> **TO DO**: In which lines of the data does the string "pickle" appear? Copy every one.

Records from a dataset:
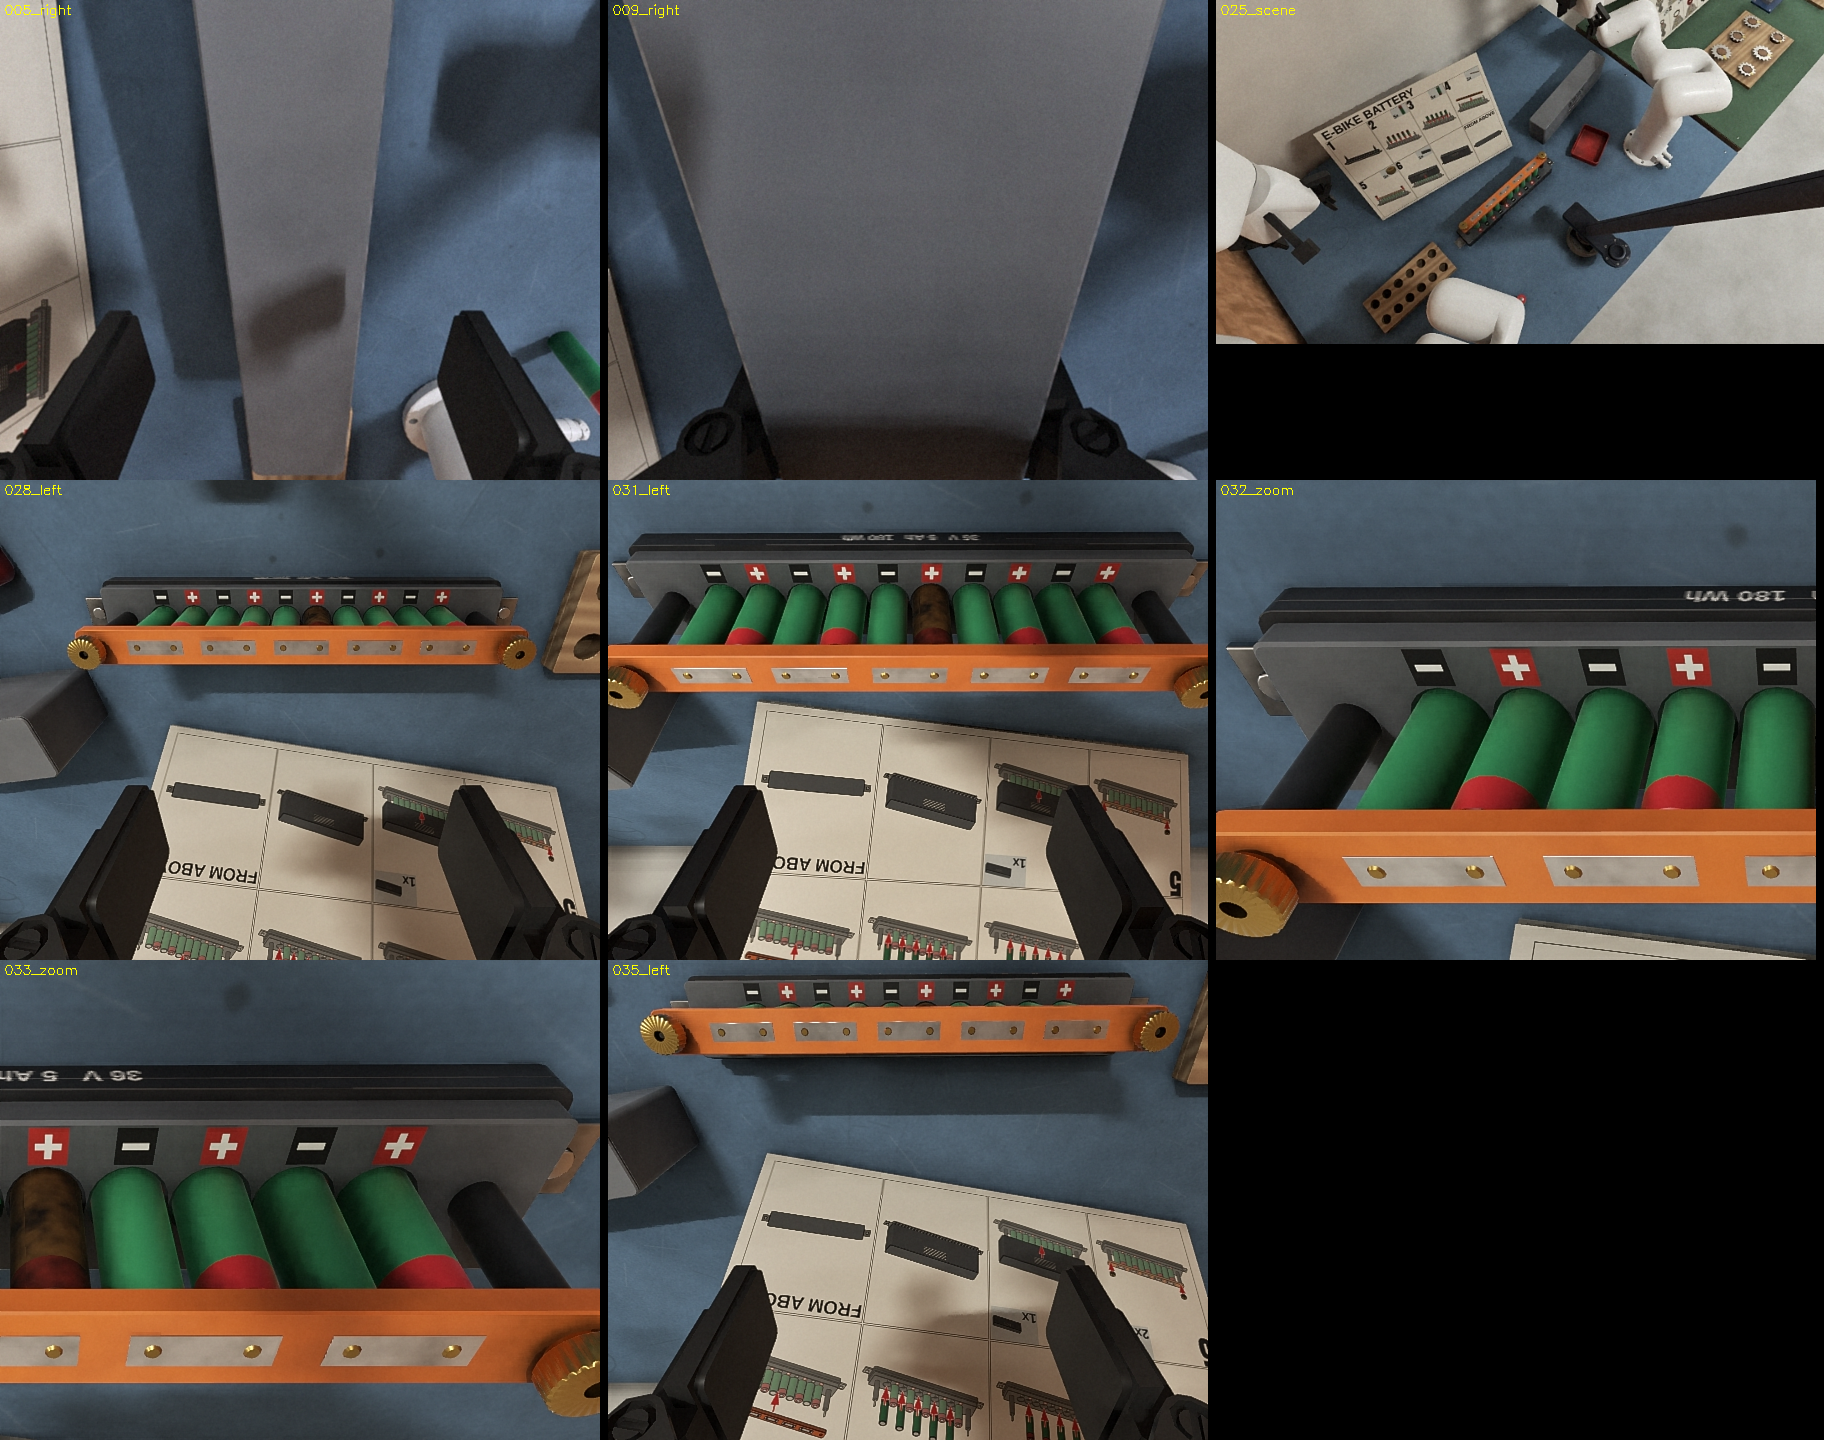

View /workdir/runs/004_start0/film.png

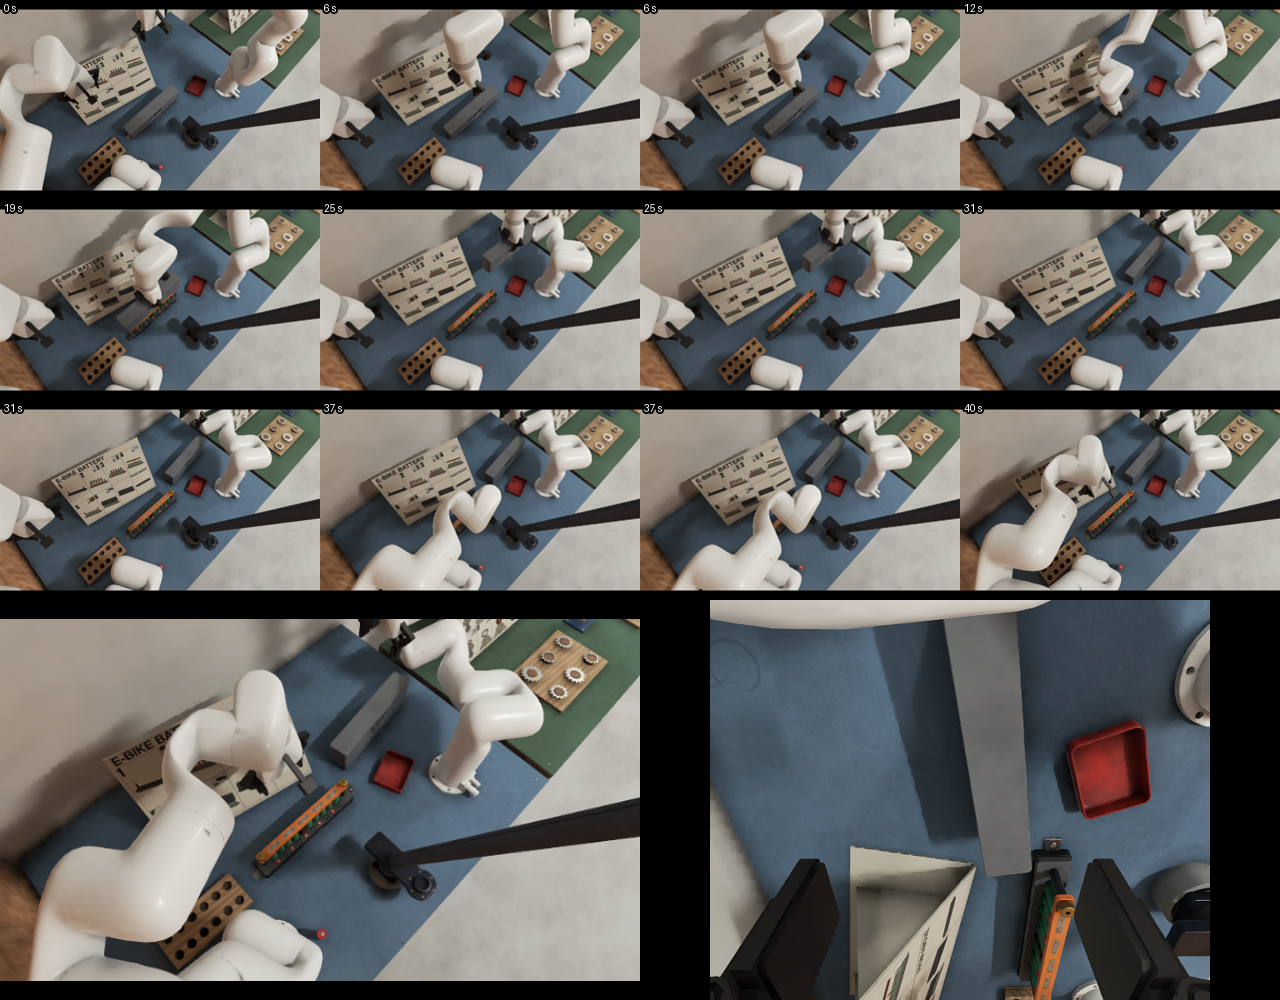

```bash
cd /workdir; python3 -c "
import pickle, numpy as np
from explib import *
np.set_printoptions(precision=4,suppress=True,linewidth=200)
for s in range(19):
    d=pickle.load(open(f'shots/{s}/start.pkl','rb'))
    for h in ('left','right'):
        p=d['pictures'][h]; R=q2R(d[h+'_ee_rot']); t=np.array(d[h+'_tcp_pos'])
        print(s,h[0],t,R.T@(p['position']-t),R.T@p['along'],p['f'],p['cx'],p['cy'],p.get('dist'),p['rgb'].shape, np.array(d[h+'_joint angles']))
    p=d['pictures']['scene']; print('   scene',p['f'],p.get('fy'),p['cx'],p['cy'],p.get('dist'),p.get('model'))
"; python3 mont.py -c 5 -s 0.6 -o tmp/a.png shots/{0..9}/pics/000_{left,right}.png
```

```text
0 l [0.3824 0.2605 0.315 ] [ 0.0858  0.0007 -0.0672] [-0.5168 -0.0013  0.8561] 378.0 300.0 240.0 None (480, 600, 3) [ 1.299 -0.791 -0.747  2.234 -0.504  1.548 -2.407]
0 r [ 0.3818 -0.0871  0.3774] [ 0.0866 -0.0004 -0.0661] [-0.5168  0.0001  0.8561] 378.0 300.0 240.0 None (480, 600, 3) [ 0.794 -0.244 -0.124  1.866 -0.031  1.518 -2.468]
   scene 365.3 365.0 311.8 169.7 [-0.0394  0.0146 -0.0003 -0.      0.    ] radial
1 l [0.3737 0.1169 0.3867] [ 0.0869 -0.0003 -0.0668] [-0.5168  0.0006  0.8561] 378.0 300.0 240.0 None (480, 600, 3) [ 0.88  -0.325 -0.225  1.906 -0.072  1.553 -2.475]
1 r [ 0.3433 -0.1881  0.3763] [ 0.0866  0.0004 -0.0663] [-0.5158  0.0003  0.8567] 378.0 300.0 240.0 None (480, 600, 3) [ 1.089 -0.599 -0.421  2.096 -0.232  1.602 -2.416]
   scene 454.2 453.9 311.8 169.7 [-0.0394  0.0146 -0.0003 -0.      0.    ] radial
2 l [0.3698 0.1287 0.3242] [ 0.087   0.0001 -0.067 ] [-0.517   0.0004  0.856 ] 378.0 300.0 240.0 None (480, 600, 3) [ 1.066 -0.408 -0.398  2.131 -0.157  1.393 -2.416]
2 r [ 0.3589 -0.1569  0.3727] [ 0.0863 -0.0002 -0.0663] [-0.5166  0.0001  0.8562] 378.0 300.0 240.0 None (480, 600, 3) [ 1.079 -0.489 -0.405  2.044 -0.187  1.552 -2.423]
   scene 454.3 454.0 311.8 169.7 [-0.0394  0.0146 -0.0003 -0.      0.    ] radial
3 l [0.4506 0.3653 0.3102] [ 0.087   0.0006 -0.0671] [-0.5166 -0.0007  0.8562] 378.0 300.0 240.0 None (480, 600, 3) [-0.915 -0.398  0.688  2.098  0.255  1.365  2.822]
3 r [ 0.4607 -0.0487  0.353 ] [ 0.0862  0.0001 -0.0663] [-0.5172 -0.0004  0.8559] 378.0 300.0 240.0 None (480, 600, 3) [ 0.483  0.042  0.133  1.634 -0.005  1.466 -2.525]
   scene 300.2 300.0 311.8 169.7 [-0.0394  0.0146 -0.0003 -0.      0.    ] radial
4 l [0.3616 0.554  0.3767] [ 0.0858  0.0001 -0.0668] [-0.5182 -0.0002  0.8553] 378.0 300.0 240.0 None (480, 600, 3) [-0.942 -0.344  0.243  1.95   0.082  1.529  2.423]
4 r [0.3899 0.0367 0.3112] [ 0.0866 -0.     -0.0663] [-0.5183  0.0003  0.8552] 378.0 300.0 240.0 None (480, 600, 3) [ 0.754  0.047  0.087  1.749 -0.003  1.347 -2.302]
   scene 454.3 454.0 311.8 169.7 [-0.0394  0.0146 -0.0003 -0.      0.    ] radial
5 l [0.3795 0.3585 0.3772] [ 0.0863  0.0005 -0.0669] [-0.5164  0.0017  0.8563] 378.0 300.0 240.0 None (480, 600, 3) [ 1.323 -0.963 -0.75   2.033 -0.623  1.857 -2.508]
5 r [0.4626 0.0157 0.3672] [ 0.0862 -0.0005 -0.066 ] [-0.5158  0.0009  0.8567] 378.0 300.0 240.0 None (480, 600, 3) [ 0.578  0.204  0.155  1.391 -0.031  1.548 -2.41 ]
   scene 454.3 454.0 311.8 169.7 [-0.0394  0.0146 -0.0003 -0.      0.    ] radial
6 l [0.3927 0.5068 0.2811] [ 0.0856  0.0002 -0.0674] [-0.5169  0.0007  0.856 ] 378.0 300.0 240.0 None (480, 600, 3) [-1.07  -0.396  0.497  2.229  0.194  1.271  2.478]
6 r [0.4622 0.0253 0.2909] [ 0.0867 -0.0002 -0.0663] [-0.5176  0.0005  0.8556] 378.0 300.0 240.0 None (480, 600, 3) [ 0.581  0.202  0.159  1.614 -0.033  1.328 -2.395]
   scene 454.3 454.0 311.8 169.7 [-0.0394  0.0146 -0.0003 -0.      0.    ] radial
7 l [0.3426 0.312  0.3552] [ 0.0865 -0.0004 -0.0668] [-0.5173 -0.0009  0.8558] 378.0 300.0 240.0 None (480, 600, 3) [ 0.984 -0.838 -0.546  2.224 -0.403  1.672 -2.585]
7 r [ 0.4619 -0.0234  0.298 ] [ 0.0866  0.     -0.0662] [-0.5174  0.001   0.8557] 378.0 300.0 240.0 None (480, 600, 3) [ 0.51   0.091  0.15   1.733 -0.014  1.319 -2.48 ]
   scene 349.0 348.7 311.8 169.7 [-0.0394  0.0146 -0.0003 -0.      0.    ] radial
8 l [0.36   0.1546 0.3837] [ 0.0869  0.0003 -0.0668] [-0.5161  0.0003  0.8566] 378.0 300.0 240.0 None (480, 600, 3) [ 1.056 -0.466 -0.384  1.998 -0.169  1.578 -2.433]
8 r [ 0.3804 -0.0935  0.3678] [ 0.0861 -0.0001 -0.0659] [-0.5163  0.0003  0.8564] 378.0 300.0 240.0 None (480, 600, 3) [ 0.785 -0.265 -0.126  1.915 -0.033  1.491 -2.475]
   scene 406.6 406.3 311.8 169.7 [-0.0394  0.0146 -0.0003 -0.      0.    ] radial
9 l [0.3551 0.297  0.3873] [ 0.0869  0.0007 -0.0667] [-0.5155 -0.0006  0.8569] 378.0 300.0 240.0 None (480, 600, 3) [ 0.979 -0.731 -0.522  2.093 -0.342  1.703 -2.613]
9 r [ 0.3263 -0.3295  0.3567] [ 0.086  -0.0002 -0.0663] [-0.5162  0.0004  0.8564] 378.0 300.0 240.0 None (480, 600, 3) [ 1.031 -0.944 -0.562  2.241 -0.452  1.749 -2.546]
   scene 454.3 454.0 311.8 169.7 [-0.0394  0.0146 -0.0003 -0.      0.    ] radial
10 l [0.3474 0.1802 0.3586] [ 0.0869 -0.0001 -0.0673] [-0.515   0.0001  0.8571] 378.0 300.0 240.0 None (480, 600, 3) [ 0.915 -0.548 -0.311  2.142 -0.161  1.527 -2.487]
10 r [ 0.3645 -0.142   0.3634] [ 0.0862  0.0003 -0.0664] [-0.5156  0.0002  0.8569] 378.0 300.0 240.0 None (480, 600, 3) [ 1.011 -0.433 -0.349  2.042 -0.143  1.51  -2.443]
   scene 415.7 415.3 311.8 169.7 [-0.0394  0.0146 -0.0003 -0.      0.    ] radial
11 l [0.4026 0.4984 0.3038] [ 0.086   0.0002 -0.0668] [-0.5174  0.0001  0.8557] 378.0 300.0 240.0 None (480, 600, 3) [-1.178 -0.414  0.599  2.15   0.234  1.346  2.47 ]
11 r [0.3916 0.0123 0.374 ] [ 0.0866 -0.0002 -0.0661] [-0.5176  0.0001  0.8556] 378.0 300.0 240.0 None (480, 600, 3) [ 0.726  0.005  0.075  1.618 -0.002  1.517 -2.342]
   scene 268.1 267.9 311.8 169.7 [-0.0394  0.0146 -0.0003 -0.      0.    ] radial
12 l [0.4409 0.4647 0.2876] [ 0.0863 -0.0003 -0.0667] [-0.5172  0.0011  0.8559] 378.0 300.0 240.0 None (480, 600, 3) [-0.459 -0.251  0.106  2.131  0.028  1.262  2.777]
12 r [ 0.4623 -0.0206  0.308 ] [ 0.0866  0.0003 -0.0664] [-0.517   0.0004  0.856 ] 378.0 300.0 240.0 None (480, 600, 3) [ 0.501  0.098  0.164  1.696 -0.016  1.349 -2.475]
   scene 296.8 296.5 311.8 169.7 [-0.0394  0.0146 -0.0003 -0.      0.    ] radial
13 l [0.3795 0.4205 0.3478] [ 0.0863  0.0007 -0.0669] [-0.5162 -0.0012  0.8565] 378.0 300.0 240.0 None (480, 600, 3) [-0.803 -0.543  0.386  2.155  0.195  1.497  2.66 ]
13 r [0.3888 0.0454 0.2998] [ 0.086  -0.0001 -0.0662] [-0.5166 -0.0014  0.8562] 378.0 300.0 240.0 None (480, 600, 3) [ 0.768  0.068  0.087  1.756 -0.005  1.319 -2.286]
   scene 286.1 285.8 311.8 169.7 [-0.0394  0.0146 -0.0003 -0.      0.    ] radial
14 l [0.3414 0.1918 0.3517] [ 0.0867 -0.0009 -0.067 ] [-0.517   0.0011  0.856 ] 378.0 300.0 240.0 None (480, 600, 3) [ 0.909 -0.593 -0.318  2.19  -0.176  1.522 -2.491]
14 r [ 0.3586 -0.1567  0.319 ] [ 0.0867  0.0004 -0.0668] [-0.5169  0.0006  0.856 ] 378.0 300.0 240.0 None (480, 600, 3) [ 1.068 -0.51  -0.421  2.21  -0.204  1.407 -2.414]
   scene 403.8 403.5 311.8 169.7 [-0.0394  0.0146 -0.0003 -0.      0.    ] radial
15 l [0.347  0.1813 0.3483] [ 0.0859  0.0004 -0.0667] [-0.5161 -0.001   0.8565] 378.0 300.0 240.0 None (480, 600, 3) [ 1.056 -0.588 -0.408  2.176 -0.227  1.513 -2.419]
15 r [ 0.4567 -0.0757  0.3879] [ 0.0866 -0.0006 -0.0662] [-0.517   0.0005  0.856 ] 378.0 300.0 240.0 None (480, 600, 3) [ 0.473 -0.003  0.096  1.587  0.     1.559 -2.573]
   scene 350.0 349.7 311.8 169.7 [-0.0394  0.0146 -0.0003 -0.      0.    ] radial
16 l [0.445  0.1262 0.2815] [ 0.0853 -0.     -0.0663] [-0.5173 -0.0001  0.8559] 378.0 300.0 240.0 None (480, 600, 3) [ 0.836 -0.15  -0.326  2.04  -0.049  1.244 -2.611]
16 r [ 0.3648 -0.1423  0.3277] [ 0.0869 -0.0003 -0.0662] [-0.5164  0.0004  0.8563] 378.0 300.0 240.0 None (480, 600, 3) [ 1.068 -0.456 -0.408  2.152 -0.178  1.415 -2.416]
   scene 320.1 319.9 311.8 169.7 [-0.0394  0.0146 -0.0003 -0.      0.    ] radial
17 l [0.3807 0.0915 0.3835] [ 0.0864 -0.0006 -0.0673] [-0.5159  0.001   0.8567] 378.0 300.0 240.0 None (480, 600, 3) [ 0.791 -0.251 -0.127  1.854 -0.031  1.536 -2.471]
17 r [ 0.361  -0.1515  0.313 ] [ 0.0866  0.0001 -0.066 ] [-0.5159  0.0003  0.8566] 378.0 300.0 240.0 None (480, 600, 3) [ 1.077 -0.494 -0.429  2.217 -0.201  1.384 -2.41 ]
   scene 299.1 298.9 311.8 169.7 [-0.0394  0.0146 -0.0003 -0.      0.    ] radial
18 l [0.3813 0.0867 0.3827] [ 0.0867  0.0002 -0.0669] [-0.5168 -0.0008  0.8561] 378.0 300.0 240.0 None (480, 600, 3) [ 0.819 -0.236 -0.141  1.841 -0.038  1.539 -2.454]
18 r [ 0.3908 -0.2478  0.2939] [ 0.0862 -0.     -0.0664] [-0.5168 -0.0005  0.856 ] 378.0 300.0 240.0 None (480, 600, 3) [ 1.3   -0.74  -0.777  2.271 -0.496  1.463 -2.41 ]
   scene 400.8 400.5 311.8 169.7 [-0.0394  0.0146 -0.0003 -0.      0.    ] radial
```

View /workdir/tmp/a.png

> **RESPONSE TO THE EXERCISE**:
import pickle, numpy as np
    d=pickle.load(open(f'shots/{s}/start.pkl','rb'))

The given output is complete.